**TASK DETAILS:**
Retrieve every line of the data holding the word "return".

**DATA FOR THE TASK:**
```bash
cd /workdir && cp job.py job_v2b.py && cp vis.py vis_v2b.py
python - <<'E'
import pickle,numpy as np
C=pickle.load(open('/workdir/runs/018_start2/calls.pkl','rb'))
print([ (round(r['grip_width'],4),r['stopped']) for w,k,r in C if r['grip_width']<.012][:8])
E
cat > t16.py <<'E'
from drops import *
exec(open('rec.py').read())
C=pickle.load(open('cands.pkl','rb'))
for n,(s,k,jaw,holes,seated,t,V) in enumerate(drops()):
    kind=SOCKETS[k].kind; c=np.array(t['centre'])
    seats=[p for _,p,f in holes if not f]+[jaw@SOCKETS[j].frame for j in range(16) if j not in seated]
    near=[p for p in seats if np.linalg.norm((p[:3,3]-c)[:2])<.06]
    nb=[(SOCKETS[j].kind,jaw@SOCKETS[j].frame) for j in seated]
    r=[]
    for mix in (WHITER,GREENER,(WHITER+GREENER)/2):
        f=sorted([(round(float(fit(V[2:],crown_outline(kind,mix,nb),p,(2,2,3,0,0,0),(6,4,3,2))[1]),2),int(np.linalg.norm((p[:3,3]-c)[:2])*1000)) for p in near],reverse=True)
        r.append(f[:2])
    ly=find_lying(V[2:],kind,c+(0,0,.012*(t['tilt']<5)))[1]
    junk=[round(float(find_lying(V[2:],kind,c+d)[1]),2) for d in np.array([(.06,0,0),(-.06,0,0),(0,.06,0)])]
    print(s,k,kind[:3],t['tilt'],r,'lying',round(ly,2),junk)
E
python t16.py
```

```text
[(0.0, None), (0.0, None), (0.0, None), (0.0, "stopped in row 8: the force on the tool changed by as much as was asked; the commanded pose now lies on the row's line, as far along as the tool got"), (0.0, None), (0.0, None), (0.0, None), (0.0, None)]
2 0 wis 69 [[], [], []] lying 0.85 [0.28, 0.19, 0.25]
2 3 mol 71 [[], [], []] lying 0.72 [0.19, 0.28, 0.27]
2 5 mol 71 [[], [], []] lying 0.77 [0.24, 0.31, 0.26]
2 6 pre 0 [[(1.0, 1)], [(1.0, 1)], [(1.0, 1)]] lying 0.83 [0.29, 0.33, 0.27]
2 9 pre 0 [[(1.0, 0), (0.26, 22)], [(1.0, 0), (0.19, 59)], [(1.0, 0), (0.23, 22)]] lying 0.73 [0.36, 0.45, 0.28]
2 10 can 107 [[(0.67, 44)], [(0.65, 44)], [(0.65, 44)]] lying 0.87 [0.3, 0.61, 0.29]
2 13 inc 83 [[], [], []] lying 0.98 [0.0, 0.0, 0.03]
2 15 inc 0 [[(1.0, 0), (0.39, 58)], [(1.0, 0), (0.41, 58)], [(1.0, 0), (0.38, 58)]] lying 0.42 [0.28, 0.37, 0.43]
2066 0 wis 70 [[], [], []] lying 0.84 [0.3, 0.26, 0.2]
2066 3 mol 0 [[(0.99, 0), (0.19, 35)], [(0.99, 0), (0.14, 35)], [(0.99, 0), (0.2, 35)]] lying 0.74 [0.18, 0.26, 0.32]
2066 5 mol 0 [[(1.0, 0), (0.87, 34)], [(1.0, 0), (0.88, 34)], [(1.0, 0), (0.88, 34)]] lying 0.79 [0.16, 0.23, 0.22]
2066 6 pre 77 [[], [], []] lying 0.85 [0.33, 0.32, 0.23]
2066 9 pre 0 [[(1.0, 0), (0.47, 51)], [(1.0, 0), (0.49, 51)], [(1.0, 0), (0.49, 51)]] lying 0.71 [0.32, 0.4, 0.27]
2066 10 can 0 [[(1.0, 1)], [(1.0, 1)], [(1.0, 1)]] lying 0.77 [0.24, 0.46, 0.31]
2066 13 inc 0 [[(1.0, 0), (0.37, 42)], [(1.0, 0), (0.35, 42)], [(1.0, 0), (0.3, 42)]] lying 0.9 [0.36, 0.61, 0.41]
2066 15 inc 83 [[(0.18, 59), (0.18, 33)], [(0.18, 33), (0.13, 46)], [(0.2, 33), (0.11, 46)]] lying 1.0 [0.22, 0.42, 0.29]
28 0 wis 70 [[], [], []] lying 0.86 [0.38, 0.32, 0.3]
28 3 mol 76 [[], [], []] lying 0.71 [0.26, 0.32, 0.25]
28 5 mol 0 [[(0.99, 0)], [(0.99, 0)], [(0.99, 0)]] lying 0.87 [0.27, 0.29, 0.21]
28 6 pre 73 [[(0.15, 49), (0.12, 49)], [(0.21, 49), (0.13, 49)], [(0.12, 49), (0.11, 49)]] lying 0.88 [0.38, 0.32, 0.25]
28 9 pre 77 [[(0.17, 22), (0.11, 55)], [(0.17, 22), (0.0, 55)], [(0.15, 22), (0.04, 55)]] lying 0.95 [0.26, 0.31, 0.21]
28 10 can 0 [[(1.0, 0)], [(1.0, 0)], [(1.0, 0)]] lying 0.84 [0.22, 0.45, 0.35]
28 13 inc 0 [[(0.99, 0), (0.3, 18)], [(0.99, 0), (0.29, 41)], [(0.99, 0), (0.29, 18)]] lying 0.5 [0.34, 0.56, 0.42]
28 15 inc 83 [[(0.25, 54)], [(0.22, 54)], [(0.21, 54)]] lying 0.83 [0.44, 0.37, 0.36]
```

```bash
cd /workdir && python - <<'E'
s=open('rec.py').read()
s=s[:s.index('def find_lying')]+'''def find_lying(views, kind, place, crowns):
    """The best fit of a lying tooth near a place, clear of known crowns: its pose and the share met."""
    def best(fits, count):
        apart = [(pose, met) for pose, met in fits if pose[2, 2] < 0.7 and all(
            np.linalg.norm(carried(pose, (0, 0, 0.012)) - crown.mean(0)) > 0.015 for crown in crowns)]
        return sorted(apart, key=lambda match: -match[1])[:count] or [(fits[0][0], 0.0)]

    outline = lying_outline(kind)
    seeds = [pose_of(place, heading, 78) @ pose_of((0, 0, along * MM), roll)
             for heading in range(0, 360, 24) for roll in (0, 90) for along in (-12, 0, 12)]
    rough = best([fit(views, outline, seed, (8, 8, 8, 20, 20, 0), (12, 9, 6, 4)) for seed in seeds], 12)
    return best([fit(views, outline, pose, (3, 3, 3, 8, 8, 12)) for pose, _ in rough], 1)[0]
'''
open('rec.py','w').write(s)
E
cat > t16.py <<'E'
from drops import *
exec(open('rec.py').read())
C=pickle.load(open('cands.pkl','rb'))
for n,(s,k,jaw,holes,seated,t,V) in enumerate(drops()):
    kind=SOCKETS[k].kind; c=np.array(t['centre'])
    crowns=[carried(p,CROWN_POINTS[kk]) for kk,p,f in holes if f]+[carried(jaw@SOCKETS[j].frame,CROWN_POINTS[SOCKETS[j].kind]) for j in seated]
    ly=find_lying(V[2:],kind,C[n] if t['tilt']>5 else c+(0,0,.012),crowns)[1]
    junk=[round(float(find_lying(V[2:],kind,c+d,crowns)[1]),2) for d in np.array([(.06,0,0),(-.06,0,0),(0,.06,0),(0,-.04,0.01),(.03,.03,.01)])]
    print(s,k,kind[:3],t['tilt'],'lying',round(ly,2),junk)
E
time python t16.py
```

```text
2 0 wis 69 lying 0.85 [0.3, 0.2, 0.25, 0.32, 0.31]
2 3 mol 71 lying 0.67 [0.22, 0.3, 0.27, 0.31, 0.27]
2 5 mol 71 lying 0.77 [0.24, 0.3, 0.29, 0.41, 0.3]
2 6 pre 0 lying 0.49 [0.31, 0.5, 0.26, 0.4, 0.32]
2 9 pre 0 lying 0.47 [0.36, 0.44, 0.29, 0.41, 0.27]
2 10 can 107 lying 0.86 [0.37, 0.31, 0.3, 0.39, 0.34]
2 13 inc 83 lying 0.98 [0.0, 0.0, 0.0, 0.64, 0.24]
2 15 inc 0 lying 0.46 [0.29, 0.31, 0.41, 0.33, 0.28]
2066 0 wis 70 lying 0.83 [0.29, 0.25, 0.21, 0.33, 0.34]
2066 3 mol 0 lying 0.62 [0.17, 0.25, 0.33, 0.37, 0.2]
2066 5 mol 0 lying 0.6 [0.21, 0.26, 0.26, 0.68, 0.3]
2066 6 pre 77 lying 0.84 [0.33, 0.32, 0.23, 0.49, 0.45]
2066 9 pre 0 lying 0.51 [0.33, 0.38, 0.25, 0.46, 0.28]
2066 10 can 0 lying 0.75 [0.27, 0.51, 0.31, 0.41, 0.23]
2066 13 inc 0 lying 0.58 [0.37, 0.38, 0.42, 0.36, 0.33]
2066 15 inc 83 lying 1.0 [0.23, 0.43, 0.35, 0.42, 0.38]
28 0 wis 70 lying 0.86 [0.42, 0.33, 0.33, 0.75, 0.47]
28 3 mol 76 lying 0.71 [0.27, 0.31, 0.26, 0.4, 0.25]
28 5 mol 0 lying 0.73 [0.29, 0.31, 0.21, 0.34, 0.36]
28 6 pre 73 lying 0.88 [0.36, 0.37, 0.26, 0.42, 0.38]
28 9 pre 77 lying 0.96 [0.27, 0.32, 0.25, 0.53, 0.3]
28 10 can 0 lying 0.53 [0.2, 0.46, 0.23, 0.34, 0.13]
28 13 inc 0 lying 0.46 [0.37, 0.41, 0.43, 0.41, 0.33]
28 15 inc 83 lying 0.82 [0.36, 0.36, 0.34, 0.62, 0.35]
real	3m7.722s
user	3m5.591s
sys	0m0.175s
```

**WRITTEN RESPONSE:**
        return sorted(apart, key=lambda match: -match[1])[:count] or [(fits[0][0], 0.0)]
    return best([fit(views, outline, pose, (3, 3, 3, 8, 8, 12)) for pose, _ in rough], 1)[0]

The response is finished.